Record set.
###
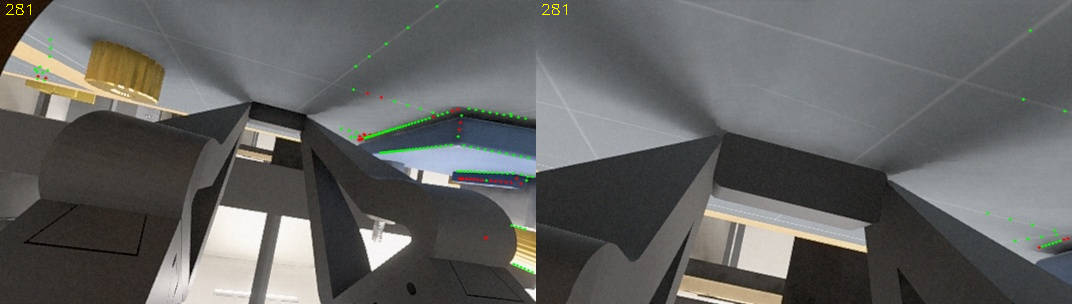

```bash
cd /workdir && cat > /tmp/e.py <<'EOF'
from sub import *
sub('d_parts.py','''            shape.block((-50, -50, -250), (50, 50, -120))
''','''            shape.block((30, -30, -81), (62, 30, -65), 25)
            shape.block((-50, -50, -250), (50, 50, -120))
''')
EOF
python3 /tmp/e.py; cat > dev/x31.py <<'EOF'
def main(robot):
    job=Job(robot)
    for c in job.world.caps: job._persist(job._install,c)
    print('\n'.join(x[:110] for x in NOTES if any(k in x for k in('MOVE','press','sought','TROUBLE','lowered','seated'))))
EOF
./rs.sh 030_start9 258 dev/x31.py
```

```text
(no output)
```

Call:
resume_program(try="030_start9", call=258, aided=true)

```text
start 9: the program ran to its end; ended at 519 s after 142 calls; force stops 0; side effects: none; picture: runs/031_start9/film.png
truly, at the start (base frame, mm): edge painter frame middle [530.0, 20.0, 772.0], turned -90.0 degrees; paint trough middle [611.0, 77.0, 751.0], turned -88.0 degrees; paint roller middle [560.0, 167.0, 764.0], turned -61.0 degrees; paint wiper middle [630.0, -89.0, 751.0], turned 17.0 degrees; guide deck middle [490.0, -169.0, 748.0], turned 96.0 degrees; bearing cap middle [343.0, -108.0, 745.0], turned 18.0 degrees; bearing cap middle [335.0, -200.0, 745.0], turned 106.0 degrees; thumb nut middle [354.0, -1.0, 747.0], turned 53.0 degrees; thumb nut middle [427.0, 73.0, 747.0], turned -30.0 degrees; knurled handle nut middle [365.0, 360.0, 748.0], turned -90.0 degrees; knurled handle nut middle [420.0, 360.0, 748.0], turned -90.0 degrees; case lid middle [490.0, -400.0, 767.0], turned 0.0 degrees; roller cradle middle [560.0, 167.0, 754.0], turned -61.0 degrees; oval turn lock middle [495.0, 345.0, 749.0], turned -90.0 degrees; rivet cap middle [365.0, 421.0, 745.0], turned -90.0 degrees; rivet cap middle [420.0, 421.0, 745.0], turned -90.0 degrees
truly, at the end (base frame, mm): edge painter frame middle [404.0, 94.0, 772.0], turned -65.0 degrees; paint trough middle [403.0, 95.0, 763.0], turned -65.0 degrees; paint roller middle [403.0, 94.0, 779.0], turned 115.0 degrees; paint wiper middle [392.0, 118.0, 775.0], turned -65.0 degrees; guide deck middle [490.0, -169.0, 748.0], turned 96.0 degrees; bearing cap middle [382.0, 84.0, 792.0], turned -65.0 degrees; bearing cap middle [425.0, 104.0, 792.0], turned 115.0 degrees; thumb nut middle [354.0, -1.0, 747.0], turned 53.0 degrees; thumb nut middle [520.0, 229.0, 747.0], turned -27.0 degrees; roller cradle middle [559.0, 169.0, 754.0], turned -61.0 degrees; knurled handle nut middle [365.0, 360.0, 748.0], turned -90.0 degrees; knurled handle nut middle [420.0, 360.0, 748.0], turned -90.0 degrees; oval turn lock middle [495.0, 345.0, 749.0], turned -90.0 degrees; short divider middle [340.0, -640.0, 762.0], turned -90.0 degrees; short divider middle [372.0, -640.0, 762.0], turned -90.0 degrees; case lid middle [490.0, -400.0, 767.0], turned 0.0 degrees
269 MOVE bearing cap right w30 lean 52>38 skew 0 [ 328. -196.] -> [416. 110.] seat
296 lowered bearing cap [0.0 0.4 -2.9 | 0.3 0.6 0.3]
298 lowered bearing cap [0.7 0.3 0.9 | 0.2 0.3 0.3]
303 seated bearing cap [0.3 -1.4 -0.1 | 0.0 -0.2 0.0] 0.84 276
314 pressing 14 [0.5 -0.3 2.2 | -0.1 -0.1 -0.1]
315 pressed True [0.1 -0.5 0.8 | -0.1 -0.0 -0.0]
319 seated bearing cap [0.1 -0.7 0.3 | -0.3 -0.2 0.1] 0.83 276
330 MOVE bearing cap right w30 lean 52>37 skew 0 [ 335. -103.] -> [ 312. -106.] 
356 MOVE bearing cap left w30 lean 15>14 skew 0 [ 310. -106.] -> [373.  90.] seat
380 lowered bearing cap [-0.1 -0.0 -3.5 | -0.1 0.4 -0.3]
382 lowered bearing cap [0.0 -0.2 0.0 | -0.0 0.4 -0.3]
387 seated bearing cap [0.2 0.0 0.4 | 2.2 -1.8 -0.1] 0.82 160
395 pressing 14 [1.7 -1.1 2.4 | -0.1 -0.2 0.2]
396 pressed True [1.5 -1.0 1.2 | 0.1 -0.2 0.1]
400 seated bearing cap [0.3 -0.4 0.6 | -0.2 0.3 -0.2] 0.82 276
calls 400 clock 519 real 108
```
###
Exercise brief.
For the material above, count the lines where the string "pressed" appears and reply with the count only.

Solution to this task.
2